Republicans have appealed to America’s wealthy with a platform that’s long committed itself to lower taxes and fewer regulations for big businesses. However, wealthier Americans are gravitating more toward Democrats, voting blue in the last two presidential elections. And the new appeal to wealthier individuals is creating a divide with a key Democratic voting bloc: blue-collar workers. …" __ Newsweek
FreyjaRN Premium Member 8 months ago
The divide between the richest and the poorest keeps growing, aided by tax breaks enthusiastically endorsed by the Right.
ncorgbl 8 months ago
Bezos does not have a monopoly. He has done what Sears should have done online.

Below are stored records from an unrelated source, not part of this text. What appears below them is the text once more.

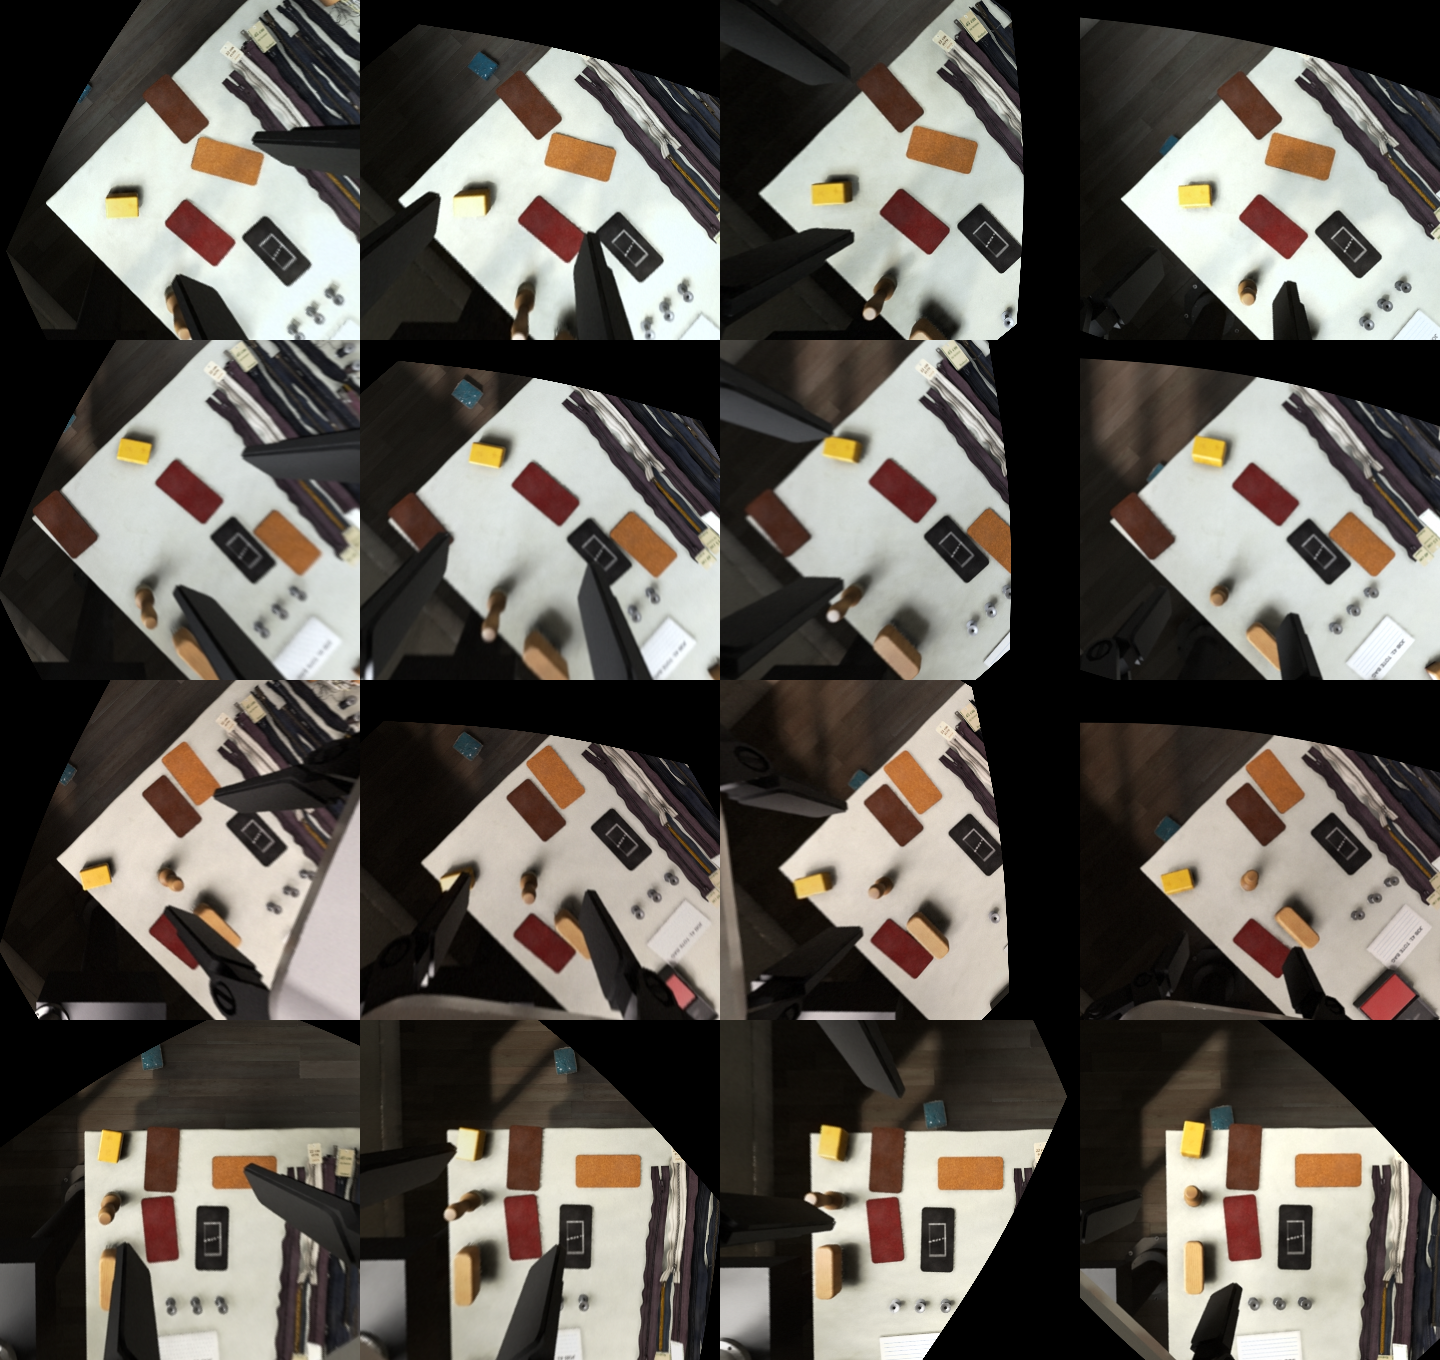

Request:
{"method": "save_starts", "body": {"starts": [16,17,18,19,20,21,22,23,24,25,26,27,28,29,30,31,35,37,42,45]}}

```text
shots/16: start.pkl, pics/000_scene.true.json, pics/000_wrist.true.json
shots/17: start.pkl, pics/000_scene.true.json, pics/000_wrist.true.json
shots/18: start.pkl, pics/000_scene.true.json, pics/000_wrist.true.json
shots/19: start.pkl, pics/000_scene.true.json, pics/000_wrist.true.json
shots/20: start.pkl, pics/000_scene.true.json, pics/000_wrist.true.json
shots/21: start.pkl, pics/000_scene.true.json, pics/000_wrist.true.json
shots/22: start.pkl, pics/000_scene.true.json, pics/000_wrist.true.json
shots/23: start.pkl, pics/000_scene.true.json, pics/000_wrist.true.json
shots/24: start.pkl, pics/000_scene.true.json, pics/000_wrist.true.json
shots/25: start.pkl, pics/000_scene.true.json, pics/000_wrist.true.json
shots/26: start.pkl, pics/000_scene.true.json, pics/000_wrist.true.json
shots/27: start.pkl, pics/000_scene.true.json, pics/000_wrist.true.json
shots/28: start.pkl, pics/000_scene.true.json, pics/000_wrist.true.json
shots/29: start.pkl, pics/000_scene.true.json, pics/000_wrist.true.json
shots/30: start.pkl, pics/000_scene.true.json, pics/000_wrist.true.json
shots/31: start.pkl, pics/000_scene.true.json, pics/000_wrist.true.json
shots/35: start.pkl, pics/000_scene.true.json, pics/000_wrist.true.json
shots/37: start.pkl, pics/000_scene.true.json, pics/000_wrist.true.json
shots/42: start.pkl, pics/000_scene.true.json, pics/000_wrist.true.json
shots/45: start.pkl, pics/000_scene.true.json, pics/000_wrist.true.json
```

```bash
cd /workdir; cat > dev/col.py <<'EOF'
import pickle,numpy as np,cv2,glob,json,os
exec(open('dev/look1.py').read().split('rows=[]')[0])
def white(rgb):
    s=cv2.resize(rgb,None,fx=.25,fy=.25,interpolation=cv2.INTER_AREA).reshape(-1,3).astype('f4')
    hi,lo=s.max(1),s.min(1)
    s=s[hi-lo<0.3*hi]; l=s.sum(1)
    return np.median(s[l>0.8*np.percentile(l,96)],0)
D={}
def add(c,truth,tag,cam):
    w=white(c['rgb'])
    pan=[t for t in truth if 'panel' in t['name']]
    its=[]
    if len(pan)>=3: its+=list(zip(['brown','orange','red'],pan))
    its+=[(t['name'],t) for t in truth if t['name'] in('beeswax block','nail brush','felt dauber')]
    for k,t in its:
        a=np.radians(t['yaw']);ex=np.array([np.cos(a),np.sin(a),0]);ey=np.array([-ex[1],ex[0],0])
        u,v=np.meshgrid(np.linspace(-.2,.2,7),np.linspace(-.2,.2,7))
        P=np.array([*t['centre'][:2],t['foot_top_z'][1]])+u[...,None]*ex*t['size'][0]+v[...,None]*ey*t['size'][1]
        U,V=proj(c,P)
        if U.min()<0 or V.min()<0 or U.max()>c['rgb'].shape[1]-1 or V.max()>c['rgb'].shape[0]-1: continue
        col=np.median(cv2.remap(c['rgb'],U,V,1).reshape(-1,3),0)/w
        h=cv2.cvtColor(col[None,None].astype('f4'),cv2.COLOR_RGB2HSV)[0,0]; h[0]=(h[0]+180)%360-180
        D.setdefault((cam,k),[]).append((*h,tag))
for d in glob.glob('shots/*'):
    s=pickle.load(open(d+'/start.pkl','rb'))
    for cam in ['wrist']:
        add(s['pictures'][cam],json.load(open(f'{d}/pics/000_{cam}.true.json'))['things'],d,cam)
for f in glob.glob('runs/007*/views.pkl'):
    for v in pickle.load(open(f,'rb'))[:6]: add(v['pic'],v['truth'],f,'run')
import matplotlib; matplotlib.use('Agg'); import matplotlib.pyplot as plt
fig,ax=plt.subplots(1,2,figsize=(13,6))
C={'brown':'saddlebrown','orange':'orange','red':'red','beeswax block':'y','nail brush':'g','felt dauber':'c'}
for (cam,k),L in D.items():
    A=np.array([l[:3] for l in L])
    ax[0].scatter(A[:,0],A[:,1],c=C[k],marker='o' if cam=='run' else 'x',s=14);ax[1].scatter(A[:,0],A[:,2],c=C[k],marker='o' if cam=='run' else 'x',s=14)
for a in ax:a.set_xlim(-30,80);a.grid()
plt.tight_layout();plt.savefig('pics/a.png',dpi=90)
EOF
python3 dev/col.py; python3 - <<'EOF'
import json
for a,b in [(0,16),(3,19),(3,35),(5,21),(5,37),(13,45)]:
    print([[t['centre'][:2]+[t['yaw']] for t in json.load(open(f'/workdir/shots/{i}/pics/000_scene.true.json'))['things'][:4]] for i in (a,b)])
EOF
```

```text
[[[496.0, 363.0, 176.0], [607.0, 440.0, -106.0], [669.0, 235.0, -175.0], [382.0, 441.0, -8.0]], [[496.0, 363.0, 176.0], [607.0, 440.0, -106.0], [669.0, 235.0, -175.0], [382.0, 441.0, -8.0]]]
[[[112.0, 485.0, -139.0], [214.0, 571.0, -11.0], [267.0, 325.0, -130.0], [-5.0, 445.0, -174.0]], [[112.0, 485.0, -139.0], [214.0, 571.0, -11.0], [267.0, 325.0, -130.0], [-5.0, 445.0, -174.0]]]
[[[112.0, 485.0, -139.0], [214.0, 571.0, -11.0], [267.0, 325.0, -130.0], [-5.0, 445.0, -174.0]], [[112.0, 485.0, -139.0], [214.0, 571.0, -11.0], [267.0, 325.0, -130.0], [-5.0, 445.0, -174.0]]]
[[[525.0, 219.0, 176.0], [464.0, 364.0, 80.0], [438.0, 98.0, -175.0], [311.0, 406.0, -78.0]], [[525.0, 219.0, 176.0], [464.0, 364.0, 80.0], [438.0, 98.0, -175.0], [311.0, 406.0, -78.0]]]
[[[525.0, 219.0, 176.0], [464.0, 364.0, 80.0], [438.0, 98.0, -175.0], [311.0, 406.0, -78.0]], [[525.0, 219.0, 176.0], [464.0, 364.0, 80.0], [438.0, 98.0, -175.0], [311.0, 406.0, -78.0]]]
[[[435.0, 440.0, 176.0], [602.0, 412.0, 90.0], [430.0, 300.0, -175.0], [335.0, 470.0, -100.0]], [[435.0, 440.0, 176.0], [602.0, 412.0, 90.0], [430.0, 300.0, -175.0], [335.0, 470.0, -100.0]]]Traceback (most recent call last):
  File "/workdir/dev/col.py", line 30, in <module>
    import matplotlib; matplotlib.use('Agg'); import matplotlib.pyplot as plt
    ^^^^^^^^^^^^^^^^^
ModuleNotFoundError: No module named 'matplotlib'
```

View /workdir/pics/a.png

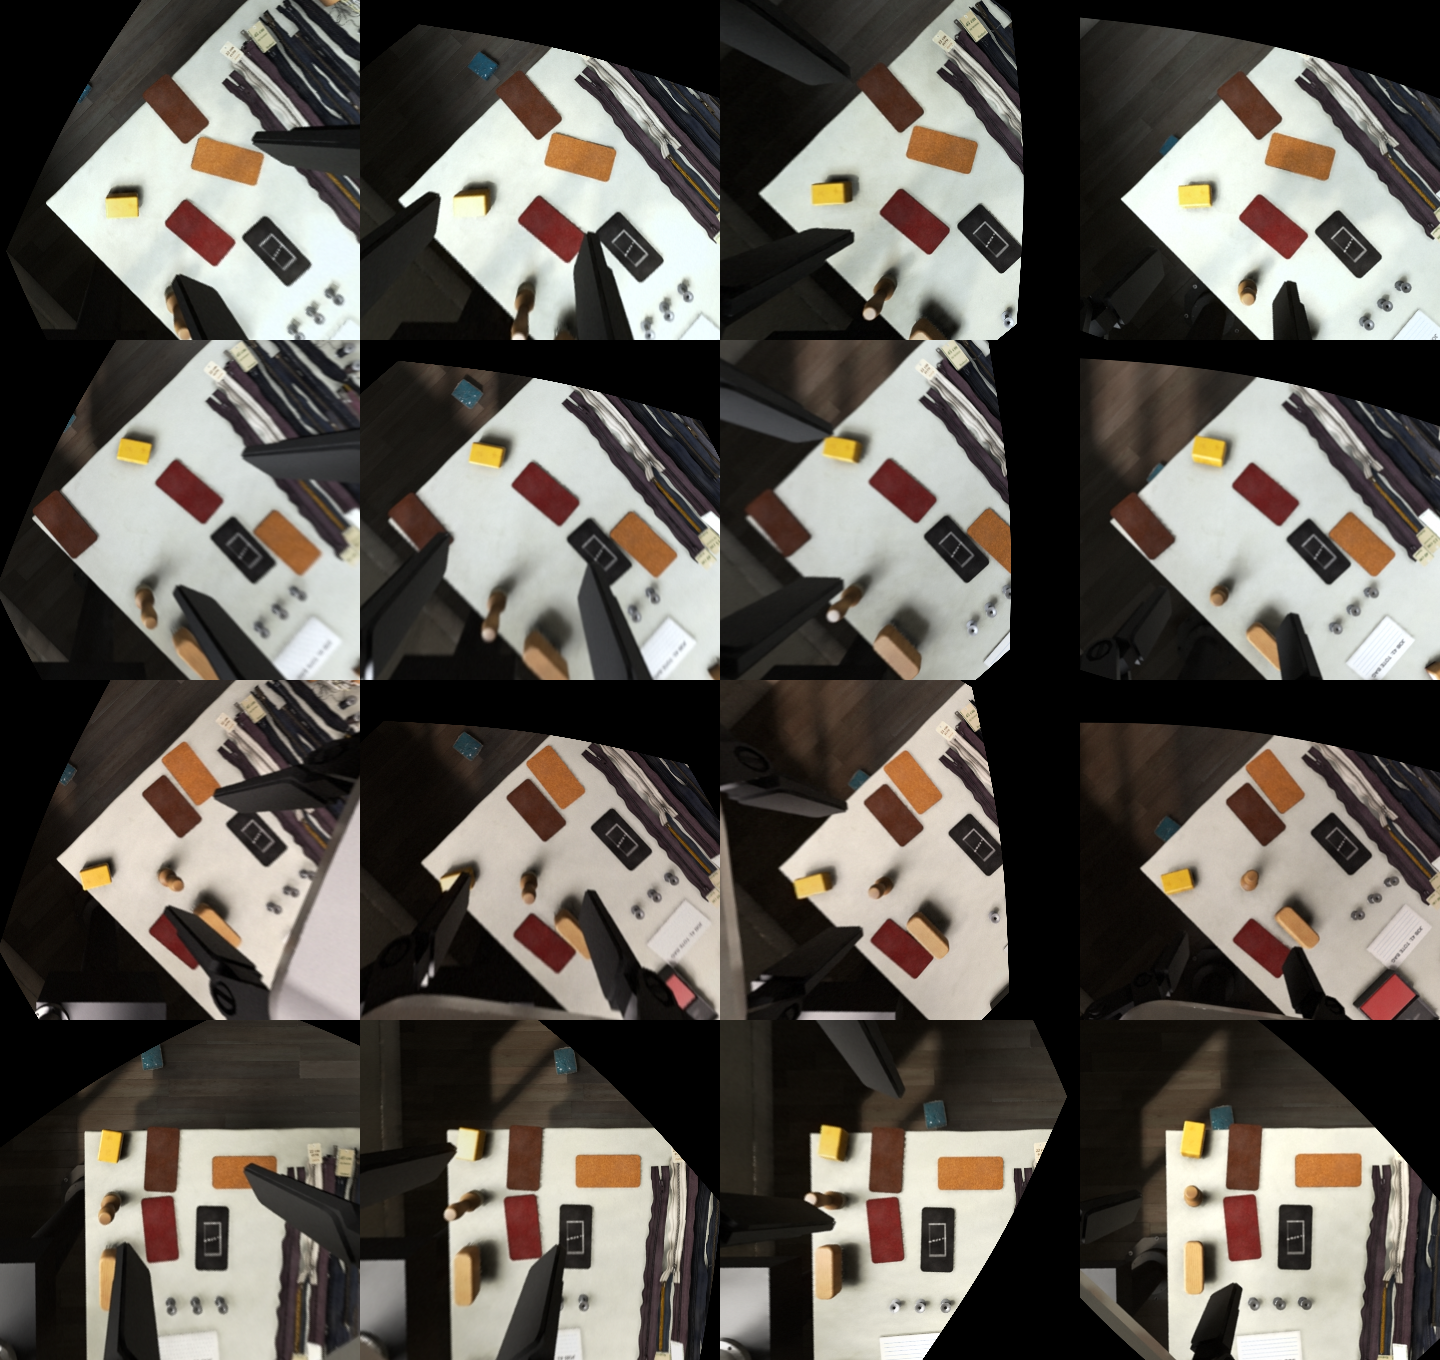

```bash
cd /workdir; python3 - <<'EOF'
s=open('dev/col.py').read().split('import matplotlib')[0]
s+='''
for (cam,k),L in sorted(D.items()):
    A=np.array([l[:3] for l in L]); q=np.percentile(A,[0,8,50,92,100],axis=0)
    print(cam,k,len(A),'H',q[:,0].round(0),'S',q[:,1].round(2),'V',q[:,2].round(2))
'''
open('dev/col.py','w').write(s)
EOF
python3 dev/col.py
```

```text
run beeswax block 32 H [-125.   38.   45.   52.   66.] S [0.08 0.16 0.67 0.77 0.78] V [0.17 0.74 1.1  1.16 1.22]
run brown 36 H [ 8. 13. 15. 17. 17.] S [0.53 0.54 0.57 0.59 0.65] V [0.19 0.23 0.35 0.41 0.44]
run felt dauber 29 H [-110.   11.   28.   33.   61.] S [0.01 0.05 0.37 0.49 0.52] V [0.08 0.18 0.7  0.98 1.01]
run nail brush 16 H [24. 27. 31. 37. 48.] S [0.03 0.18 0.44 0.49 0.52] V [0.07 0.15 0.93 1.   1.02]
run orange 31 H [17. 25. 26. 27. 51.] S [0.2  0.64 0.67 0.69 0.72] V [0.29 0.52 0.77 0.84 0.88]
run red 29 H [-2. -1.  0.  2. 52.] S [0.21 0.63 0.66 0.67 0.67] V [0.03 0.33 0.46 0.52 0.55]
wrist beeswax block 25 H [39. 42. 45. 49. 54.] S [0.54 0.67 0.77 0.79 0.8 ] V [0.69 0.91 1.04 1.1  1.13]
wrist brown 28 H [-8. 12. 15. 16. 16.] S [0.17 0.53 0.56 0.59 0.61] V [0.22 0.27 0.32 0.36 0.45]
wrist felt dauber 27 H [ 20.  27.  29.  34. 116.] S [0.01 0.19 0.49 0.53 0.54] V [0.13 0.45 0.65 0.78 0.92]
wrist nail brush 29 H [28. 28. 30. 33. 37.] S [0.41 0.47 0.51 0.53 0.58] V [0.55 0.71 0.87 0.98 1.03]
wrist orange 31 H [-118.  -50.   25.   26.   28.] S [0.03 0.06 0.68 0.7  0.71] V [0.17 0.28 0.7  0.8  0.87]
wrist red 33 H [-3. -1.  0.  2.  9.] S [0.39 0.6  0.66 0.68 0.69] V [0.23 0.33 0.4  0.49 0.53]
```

Unfair business practices are cited, and if proved are the issue. Intimidating any competitor with lower pricing is wrong.
Rich Douglas 8 months ago
Not so sure there’s a case against Amazon. Their marketplace dominance isn’t really a monopoly. The rose to dominance through non-monopolistic actions. They’re not using monopolistic practices to push out other businesses. (Beating them in the marketplace isn’t the same thing.)
FGWaiss 8 months ago
He’s going the wrong way on the board.